Örtülünce sevinir, kandırırız kendimizi,
Sanki ve aslında o pamuk, o yumuşak beyazlığın altında kalan çirkinlikler yok olmuşlar gibi. Sanki.
Yılbaşılar kar gibidir.
O gün, o akşam, o gece cıvıl cıvıllıklar, şıkırtılar, rengarenkler, cıngıldayan müziklerin kahkahaların sesleri bir an için dahi olsa örtü verince çirkinliklerimizin üstlerini,
Yok zannedince bir an için bile olsa,
Bir sevinç dolar içimize,
Çok kıpırdak, bir o kadar da cilveli.
Bir merhaba dır yeniden,
Hep aslında,
Özlediklerimize,
Hep arzu ettiklerimize.
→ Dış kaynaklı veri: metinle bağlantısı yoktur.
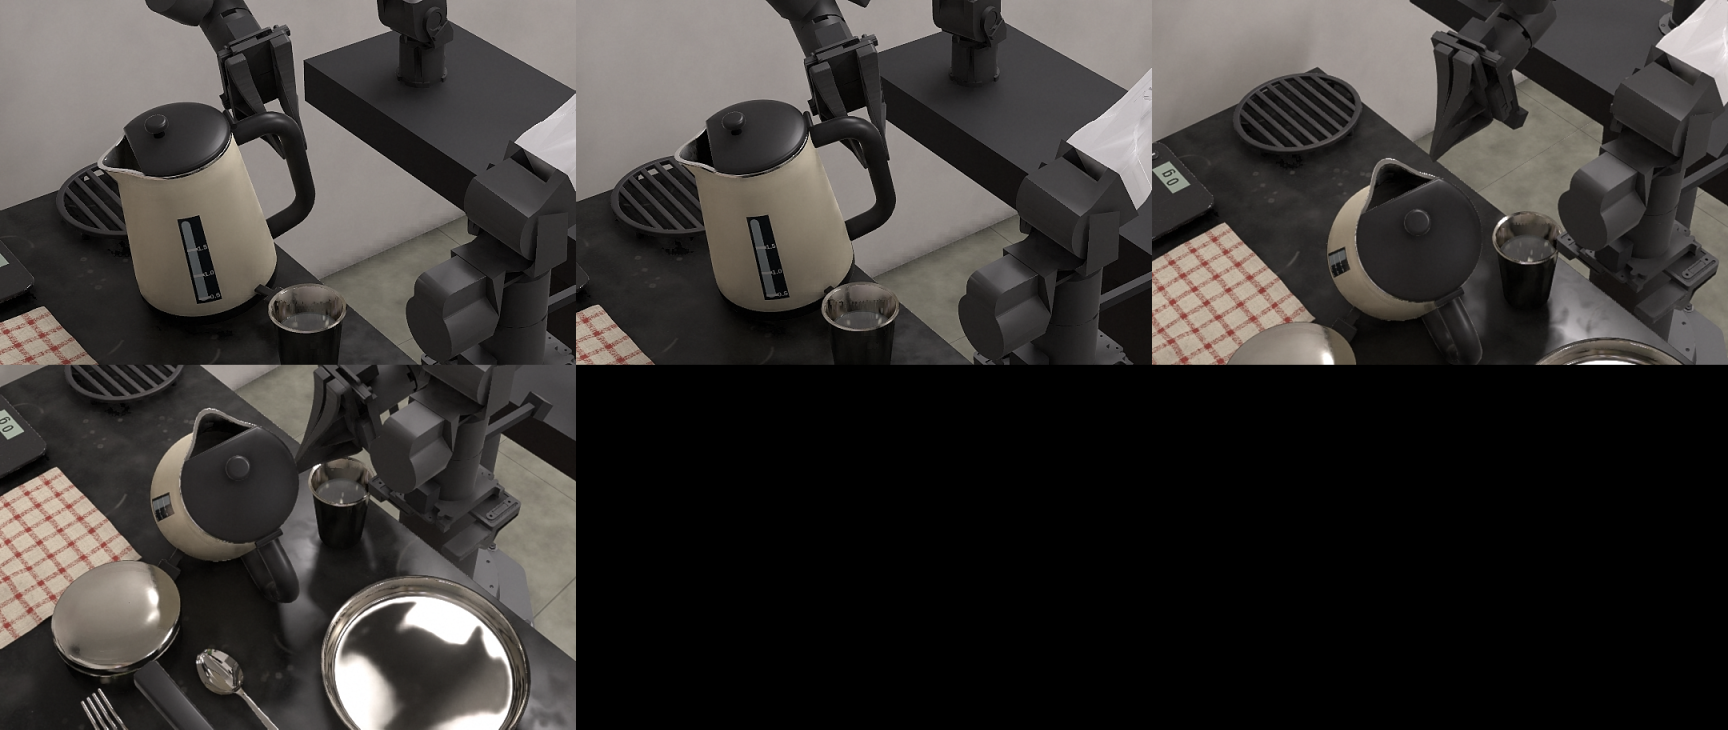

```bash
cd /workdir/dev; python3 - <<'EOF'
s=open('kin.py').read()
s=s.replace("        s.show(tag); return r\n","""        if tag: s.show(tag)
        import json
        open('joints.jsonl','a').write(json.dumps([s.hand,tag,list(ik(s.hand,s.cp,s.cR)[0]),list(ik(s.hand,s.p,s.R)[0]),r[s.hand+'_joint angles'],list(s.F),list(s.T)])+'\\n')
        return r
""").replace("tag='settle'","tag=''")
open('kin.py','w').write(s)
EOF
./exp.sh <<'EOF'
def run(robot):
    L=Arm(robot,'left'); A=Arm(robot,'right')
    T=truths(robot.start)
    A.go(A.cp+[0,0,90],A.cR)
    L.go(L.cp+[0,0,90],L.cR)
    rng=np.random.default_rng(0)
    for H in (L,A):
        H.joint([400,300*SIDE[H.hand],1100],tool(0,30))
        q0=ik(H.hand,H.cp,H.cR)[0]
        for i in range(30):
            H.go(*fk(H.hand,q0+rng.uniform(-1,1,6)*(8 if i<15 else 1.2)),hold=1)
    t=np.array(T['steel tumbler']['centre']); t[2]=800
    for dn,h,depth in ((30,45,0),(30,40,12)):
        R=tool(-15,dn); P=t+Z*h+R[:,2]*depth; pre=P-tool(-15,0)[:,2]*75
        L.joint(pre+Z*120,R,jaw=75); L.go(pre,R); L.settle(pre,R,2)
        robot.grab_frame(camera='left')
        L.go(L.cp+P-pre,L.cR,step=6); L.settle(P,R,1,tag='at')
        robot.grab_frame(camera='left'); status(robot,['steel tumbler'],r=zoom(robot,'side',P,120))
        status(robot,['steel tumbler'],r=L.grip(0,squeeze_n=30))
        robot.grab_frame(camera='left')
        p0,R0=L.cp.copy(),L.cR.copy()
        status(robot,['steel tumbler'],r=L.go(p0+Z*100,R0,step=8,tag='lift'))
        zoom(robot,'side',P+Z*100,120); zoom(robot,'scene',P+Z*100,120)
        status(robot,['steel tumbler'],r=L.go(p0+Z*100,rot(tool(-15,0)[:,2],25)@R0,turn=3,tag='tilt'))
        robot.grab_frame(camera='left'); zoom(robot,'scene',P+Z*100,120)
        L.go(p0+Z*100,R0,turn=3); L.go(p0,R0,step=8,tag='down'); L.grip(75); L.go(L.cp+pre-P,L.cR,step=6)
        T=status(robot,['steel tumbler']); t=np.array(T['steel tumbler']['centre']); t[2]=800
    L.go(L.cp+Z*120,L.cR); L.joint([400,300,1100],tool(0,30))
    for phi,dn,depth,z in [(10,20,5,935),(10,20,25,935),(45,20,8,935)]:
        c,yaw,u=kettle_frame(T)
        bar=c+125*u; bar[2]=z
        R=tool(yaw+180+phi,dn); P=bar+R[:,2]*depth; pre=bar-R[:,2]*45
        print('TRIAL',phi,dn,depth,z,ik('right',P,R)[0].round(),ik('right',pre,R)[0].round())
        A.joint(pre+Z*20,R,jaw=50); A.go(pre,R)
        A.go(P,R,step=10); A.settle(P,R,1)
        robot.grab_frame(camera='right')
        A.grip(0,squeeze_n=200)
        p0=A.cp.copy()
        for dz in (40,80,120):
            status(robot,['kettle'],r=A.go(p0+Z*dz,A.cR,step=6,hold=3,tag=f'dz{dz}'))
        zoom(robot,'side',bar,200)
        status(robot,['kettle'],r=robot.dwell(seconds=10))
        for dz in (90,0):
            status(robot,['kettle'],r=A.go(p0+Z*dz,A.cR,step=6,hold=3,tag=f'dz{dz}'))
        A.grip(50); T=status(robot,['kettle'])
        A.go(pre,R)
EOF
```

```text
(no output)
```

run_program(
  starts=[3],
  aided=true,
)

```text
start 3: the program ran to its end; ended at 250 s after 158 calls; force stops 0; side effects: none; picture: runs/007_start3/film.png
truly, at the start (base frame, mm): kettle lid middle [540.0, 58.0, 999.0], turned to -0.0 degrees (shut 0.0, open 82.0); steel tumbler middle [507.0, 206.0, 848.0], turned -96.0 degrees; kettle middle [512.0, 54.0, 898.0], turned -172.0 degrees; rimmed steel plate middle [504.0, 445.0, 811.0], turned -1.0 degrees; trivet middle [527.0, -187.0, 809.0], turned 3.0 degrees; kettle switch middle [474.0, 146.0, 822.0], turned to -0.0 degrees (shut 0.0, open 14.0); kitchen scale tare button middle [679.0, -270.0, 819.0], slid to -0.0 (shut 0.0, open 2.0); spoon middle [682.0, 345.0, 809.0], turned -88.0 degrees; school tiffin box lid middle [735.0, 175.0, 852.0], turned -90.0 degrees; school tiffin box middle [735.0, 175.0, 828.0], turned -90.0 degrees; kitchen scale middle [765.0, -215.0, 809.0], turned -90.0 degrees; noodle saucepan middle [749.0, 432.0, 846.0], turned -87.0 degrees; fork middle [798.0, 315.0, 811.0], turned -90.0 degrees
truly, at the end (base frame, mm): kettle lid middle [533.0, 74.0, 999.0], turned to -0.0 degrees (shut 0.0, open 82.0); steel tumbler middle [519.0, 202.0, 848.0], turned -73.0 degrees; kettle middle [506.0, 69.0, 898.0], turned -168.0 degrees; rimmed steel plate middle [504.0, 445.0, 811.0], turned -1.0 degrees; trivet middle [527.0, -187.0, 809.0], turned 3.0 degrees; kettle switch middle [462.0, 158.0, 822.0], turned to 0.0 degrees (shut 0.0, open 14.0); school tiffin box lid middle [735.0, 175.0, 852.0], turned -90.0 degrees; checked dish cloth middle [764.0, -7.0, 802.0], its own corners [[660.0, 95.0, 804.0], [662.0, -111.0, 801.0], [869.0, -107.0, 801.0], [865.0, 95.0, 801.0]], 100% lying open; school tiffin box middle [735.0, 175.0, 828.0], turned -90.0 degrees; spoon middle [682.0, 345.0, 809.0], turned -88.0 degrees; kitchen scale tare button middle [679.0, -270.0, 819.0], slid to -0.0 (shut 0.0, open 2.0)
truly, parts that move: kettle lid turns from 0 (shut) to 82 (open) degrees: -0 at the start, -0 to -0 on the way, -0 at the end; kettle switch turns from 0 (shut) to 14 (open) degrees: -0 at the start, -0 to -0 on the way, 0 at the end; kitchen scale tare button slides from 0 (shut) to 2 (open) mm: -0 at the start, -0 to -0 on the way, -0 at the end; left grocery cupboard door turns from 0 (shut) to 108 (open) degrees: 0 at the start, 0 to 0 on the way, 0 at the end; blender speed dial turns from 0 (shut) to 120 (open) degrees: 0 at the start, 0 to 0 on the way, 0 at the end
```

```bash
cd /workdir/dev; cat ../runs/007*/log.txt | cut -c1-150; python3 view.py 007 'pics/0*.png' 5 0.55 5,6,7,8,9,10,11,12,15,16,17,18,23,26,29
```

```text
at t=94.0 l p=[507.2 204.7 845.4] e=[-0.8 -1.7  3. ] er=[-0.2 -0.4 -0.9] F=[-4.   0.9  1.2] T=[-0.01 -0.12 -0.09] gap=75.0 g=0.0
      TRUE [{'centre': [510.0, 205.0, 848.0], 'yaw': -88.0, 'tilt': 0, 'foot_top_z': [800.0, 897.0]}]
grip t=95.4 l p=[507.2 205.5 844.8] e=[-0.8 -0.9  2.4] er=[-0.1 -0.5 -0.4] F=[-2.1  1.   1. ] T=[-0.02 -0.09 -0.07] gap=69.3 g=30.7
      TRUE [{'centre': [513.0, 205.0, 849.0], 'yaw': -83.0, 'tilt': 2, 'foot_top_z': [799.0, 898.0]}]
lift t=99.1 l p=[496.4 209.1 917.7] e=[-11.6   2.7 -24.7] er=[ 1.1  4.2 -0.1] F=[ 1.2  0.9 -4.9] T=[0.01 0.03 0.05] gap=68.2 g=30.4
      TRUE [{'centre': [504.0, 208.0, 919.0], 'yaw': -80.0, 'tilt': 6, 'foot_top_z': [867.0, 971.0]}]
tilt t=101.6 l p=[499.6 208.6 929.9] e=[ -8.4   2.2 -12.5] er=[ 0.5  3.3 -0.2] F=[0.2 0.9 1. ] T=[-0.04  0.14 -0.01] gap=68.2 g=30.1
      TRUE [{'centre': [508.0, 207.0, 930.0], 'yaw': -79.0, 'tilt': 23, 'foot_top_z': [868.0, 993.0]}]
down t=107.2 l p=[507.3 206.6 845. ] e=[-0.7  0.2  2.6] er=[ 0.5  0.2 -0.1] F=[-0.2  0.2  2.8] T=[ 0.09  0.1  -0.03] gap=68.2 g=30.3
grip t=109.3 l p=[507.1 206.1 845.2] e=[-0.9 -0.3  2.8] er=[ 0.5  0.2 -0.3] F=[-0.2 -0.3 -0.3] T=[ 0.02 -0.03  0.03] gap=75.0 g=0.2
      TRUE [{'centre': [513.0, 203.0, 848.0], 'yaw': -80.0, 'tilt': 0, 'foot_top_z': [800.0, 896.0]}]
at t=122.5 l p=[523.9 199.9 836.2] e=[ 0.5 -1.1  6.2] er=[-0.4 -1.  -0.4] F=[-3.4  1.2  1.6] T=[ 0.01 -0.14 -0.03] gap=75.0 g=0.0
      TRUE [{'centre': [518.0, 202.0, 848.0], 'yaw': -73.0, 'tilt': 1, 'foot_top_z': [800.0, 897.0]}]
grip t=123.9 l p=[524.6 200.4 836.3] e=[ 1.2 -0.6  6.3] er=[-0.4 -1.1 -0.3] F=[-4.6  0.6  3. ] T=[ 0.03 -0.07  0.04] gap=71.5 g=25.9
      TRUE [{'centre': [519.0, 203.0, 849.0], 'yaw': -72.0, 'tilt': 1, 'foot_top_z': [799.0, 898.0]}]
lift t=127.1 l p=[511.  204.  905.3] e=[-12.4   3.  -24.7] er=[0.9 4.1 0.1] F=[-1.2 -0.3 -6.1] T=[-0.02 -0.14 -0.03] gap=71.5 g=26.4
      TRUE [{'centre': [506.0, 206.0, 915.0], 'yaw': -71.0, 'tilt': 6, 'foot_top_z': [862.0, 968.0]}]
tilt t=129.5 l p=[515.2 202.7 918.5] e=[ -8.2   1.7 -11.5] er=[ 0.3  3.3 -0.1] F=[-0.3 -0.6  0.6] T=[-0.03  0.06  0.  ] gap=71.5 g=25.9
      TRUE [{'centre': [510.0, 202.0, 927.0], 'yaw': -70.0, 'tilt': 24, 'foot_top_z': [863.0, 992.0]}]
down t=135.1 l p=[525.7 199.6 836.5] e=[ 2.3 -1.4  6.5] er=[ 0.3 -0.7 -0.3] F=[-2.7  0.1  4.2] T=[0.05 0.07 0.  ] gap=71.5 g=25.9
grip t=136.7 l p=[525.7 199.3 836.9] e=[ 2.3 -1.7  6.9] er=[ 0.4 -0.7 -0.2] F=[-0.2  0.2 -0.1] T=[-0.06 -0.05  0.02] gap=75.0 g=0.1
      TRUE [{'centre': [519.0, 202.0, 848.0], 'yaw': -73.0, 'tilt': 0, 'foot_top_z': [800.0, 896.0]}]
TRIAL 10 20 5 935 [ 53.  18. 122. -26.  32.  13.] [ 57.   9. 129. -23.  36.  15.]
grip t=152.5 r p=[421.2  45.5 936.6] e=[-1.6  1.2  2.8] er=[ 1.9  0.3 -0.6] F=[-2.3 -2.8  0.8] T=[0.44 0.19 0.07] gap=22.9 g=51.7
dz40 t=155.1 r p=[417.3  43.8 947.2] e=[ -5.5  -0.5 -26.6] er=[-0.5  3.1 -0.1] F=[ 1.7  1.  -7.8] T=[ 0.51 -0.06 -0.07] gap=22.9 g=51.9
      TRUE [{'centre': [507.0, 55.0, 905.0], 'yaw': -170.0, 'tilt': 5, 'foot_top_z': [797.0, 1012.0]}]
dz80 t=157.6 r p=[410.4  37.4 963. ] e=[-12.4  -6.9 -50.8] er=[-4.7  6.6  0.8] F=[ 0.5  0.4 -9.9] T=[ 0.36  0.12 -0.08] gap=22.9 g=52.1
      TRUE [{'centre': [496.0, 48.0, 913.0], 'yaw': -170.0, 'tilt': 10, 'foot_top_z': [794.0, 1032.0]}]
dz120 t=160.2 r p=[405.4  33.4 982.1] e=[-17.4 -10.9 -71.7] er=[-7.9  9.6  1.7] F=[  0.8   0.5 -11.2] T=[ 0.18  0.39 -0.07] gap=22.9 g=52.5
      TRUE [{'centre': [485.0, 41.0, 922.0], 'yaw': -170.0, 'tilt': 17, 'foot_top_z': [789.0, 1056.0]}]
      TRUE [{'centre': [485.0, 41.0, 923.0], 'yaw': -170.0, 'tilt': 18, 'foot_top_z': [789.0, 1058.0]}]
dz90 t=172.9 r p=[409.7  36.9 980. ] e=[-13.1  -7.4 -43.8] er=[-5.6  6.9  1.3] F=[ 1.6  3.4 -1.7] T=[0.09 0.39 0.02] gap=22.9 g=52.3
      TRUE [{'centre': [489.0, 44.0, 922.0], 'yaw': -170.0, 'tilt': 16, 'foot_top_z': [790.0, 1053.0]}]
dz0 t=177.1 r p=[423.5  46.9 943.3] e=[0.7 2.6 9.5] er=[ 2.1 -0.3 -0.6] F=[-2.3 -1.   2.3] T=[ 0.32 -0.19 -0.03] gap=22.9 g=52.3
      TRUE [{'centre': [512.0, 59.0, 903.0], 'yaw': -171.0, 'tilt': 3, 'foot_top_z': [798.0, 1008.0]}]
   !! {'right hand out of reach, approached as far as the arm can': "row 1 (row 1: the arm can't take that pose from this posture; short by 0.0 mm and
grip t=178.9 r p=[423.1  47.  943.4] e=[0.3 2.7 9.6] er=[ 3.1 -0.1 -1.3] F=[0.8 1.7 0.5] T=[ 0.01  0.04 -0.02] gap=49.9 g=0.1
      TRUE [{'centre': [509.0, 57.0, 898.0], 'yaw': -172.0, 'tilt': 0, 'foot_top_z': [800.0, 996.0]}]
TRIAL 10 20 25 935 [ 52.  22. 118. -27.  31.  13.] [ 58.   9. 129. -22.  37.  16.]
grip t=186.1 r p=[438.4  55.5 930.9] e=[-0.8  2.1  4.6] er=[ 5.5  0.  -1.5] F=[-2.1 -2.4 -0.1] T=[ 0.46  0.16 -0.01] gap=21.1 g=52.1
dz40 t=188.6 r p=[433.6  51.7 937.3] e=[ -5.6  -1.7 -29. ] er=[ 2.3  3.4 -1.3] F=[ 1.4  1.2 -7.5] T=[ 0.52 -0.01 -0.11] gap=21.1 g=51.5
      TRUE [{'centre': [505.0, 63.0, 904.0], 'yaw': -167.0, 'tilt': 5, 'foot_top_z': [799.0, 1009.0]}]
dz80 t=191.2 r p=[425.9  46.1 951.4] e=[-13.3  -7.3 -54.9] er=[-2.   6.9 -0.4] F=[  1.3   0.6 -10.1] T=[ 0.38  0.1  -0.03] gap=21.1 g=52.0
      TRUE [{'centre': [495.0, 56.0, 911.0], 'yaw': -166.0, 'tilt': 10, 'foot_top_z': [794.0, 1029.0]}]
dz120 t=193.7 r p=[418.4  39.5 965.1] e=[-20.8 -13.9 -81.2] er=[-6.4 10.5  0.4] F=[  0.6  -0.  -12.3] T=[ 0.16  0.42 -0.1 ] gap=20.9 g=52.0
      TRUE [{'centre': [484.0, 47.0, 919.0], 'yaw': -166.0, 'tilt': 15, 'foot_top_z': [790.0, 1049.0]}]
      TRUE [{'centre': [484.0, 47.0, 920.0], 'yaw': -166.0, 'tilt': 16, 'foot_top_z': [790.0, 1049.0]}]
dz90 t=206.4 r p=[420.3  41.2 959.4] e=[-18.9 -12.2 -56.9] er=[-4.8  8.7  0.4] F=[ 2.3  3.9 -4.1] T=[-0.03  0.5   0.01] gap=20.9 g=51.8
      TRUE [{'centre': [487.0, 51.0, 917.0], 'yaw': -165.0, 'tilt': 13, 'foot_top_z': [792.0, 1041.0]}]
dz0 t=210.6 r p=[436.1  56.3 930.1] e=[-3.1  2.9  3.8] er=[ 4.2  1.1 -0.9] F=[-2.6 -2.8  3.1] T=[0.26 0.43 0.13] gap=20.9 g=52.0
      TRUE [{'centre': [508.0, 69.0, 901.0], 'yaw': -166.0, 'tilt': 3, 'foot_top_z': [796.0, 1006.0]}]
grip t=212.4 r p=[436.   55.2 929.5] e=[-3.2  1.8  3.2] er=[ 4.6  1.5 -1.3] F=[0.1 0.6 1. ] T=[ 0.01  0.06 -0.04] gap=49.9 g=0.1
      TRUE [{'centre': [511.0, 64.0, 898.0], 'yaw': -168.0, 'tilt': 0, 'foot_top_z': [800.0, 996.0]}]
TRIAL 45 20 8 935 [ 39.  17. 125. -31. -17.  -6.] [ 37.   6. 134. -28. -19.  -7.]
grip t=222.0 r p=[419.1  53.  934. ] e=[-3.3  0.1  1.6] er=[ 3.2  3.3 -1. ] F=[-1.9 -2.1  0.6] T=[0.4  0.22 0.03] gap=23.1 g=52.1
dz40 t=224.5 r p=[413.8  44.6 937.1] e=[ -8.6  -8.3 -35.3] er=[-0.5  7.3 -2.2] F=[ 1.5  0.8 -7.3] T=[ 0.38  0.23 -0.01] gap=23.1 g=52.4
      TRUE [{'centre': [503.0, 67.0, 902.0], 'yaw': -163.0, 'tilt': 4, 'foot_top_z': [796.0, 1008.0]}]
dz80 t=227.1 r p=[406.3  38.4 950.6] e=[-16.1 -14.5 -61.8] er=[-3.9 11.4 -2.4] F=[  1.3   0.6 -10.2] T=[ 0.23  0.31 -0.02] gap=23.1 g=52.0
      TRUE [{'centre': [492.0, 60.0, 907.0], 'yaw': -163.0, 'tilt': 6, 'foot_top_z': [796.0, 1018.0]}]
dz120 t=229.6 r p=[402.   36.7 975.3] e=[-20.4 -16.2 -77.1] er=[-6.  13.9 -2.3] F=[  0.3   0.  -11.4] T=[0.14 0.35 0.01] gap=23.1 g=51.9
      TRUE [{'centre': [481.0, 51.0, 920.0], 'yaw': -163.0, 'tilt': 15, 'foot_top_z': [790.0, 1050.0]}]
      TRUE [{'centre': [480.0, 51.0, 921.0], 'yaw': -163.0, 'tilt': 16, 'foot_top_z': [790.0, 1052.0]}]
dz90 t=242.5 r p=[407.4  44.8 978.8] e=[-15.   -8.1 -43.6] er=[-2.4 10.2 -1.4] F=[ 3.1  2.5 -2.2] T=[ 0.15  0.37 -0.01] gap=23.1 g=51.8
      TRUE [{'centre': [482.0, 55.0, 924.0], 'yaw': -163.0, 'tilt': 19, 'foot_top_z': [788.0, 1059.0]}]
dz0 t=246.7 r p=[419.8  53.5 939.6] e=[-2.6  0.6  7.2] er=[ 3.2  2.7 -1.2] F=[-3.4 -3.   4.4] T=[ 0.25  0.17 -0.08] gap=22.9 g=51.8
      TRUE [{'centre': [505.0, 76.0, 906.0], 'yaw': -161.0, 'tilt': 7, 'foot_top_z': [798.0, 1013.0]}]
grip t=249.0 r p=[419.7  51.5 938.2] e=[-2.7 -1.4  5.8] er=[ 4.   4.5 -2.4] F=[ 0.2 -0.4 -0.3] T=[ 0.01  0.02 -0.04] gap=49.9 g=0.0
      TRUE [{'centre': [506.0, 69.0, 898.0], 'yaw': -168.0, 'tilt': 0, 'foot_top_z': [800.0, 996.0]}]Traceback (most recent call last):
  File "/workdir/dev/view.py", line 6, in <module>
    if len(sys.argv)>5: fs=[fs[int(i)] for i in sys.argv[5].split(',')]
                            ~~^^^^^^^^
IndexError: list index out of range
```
Değil mi…
Ümittir bu sevinç,
Güzellikler dilemektir,
Elini sımsıkı tutmaktır sevginin,
Sarılmaktır huzura,
Sağlık kokan bir nefestir,
Berekettir sofralara,
Sıcaklıktır akmayan damların altında,
Bir merhaba dır yeniden,
Yaşama.
Çok içten ve bir o kadarda samimi.
El sallamaktır ardlarından belki,
Bir daha duymak,
Bir daha görmek,
Hissetmek istemediklerimize, bir veda gibi. Sanki.
Kar gibidir yılbaşları,
Erimesin isteriz,
Erir amma sabahın ertesi.
Sizse,
Siz olun,
Çevirin gökyüzünün sonsuzluğuna gözlerinizi,
İzin verin,
Ruhunuza yağsın karlar lapa lapa,
Örtsün yok etsinler istemediklerinizi.
Erimesine izin vermeyin, eritmeyin güzellikleri, güzelliklerinizi.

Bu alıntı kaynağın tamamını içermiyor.